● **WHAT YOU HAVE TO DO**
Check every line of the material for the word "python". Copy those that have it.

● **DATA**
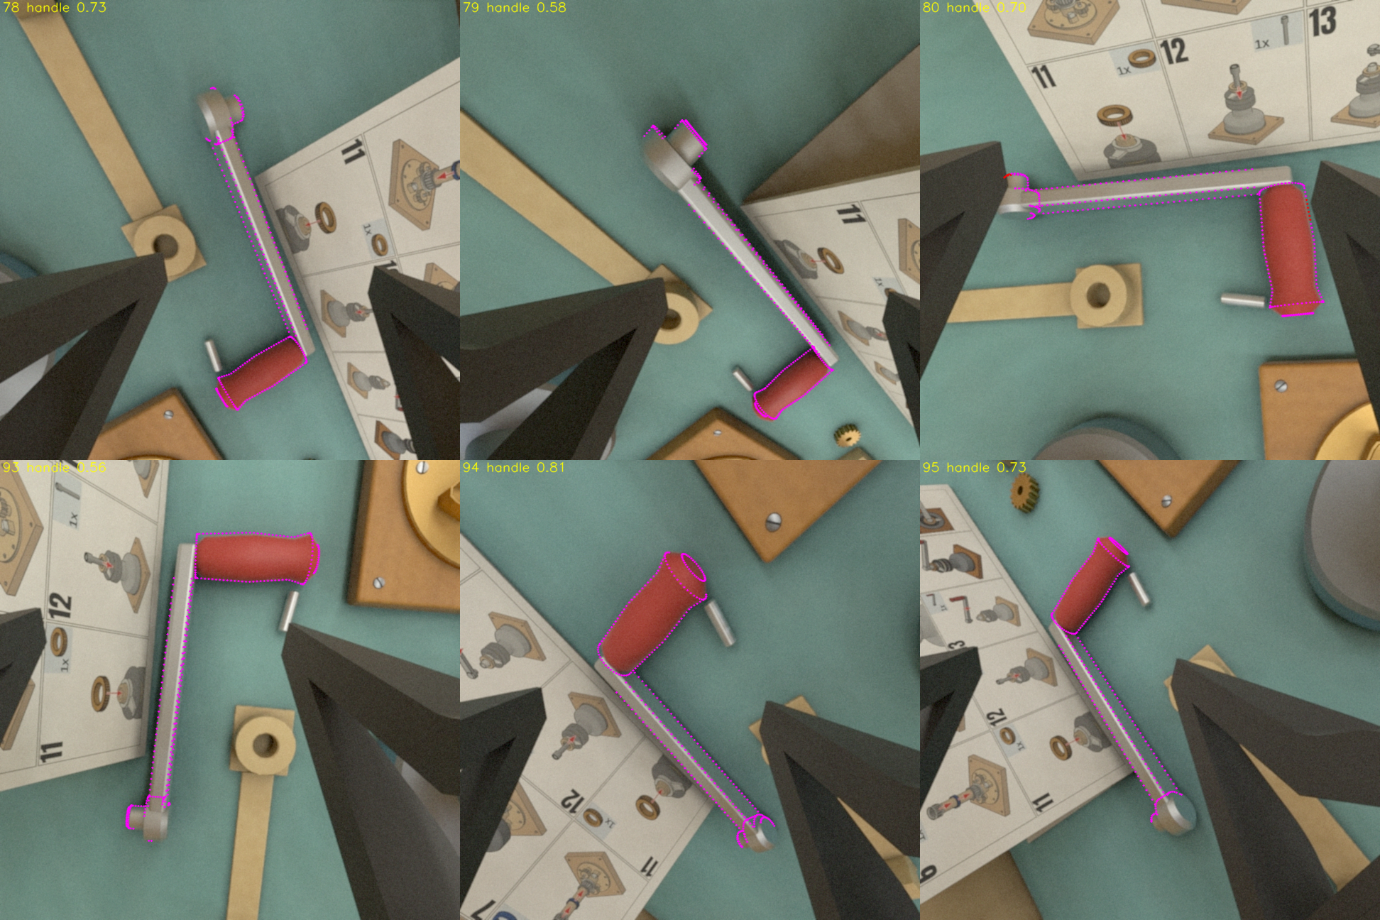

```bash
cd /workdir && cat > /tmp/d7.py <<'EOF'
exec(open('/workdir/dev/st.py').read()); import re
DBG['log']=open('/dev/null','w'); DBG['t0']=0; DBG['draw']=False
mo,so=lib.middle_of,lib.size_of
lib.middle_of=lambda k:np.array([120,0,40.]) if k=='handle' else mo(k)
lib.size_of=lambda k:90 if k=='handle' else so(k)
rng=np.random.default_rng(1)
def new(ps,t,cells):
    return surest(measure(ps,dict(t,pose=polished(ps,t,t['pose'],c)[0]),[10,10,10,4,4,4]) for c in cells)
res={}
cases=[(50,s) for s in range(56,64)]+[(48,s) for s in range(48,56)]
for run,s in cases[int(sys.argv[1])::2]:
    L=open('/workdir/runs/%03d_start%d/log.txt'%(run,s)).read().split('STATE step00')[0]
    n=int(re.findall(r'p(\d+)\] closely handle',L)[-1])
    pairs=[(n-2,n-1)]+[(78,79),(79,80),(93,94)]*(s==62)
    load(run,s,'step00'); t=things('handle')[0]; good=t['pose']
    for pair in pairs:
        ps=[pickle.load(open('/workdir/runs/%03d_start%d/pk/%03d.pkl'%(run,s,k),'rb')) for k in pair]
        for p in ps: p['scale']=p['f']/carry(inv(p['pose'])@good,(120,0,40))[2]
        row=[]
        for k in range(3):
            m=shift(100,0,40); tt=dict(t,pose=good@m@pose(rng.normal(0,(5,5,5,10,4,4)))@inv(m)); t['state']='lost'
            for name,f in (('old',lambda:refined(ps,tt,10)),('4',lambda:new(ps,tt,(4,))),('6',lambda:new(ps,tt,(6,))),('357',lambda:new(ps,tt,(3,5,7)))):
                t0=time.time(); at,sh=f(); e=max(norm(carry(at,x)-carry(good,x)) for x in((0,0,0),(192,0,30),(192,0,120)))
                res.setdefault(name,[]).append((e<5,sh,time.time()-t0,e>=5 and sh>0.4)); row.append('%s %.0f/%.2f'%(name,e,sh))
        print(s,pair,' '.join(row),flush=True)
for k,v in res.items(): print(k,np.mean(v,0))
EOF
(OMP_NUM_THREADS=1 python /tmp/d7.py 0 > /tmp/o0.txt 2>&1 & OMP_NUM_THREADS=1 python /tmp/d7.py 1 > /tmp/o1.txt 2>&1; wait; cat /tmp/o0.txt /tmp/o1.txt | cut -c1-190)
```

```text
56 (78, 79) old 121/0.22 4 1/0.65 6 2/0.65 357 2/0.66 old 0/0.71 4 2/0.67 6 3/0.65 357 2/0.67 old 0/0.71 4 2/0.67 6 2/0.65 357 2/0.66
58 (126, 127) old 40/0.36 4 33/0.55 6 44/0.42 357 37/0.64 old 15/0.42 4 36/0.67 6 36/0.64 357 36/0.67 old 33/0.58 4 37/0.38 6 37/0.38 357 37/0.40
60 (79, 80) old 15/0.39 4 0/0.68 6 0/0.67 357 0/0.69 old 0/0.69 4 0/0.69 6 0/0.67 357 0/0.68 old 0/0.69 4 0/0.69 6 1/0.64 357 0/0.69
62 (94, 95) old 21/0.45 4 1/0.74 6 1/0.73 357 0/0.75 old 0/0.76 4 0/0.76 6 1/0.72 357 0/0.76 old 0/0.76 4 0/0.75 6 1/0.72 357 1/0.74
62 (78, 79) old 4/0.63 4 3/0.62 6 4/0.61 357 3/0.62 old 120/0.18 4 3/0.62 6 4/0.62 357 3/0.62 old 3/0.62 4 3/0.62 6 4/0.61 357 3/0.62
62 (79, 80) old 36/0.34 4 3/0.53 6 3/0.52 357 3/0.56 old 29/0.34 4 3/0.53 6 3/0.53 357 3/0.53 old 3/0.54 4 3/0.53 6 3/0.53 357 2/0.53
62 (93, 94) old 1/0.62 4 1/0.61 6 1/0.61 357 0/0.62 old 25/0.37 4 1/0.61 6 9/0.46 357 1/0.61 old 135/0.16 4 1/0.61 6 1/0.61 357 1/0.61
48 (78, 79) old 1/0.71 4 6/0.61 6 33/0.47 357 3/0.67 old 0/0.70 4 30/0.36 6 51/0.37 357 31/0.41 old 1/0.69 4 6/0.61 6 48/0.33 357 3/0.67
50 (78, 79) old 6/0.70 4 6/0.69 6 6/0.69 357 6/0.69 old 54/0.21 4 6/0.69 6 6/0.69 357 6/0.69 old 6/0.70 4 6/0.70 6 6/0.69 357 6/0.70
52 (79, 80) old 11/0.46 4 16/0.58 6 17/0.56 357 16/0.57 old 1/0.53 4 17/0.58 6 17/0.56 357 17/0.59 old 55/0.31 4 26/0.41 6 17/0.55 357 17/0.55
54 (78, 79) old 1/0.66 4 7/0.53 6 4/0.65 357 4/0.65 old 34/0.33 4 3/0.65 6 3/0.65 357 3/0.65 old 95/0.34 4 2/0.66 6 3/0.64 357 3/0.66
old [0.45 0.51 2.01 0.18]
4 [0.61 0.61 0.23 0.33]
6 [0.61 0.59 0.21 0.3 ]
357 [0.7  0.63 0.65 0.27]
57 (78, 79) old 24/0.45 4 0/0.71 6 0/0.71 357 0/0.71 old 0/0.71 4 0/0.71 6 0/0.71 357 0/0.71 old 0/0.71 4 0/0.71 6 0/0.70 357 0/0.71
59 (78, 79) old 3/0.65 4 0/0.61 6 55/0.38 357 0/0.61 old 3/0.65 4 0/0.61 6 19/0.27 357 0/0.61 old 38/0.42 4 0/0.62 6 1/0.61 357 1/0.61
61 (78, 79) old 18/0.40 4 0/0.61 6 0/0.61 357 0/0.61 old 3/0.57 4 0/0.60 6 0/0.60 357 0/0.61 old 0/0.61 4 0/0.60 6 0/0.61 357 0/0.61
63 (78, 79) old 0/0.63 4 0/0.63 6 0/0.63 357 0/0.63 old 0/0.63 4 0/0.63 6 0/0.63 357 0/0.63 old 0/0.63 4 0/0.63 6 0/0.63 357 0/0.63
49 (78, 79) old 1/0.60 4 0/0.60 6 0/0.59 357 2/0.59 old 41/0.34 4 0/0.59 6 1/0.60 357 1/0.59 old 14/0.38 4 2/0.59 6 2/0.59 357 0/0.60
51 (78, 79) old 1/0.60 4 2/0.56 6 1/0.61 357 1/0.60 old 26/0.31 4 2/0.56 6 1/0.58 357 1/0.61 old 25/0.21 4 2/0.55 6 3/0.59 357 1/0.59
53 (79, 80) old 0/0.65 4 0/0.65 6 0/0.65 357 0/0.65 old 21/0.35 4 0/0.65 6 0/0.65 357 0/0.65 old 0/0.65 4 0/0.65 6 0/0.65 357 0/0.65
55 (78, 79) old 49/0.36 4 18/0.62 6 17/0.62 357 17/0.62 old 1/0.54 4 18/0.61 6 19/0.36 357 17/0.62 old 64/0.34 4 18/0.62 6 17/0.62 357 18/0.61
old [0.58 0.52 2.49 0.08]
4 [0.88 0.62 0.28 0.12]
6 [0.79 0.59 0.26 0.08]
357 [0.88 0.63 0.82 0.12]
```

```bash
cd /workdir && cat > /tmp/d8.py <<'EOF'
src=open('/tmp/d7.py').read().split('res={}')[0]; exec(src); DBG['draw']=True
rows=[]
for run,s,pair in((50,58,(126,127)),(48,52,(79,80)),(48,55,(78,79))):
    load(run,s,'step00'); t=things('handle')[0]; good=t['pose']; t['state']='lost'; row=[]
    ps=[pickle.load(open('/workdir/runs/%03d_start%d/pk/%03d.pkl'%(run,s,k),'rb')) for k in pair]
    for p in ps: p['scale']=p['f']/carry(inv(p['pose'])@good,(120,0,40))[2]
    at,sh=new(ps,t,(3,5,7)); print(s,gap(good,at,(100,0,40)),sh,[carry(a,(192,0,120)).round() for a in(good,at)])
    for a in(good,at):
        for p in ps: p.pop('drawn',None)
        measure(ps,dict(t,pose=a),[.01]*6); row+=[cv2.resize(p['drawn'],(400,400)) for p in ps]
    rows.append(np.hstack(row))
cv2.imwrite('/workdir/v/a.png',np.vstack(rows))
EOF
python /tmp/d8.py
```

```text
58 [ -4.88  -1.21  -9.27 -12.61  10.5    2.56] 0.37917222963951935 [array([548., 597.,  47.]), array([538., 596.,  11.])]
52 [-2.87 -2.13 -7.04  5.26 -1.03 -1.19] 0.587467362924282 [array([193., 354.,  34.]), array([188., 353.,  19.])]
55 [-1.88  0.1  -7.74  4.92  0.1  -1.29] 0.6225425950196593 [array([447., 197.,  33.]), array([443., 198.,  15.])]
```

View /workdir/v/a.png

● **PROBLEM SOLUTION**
(OMP_NUM_THREADS=1 python /tmp/d7.py 0 > /tmp/o0.txt 2>&1 & OMP_NUM_THREADS=1 python /tmp/d7.py 1 > /tmp/o1.txt 2>&1; wait; cat /tmp/o0.txt /tmp/o1.txt | cut -c1-190)
python /tmp/d8.py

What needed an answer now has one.